Certains y vont plus souvent que d'autres. Beaucoup y vont pour leur plaisir, une fois la journée de travail achevée. D'autres y vont pendant cette même journée de travail, pour ce travail justement. Le repas d'affaires, s'il a beaucoup évolué ces dernières années, reste encore une pratique régulière des hommes d'affaires. Les professionnels de la restauration le confirment.

Construire une offre

C'est sur le temps de midi qu'une bonne partie de ces repas se font. Les restaurateurs, de fait, sont attentifs aux différents critères qui peuvent attirer dans leurs murs ces consommateurs particuliers. Guy Tabourin, du Chiggeri, reconnaît ainsi réfléchir sur la façon de les séduire: "C'est une bonne partie de notre clientèle, on ne peut pas les ignorer! Leur plaire dépend de nombreux éléments, il est donc difficile de trouver celui qui est véritablement crucial. Notre approche s'affine au fur et à mesure des années, on voit des habitudes se dessiner".

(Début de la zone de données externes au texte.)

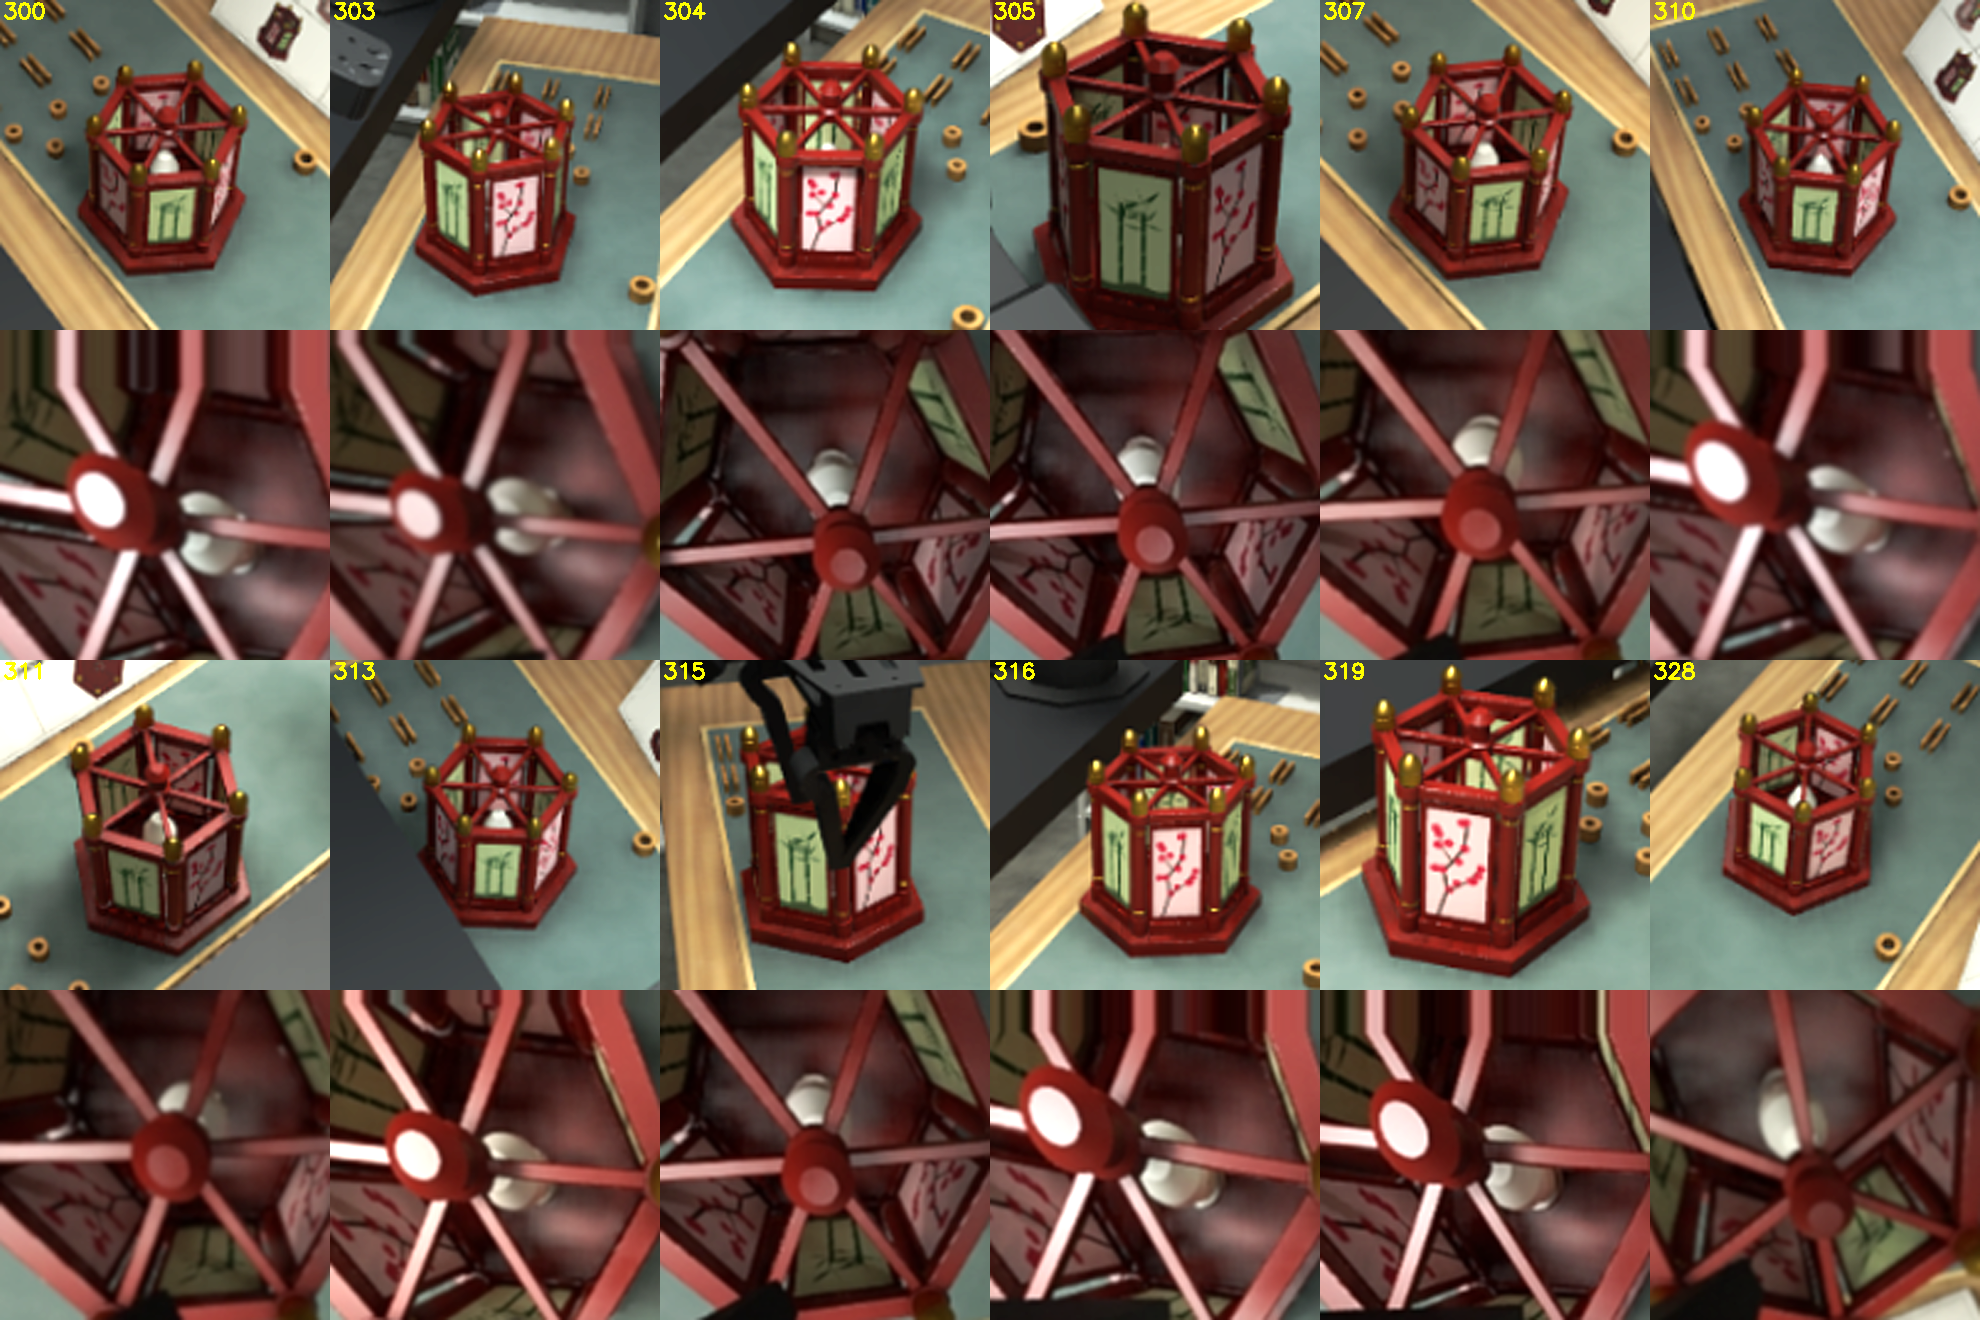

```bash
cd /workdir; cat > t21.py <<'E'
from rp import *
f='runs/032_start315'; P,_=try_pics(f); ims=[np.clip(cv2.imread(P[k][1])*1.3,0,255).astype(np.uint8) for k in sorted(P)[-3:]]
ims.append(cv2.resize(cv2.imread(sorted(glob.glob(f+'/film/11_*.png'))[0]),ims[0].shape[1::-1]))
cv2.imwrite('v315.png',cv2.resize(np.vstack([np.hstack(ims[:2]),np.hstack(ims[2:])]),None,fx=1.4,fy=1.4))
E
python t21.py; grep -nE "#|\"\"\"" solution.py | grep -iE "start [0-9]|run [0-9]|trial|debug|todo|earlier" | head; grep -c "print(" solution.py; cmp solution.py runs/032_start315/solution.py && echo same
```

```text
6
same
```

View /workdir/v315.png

Des exemples? "Notre restaurant est très demandé le soir. Ce sont des repas plutôt festifs, alors qu'au repas de midi les clients sont calmes, sobres". En conséquence, on varie l'offre, notamment en proposant une gamme de menus de midi pour 'toutes les bourses', entre 12 et 56 Euro. Connu pour sa carte des vins plus que généreuse ? pléthorique? ? le Chiggeri l'intègre dans son offre de services.

Si l'on sort, dans un tel contexte, du repas d'affaires en 'tête à tête', on peut faire appel à cette caractéristique lorsqu'il s'agit de réunir un petit nombre de personnes. "Je me souviens d'une entreprise qui avait demandé un repas pour une trentaine de personnes. Je m'étais excusé en leur disant que, ce soir-là, on avait prévu une dégustation de vins. Elle m'a répondu que non, c'était 'génial', c'était exactement ce qui l'intéressait! 'Ca change!' Nous nous sommes rendus compte que c'était là que se posait notre vraie spécialité".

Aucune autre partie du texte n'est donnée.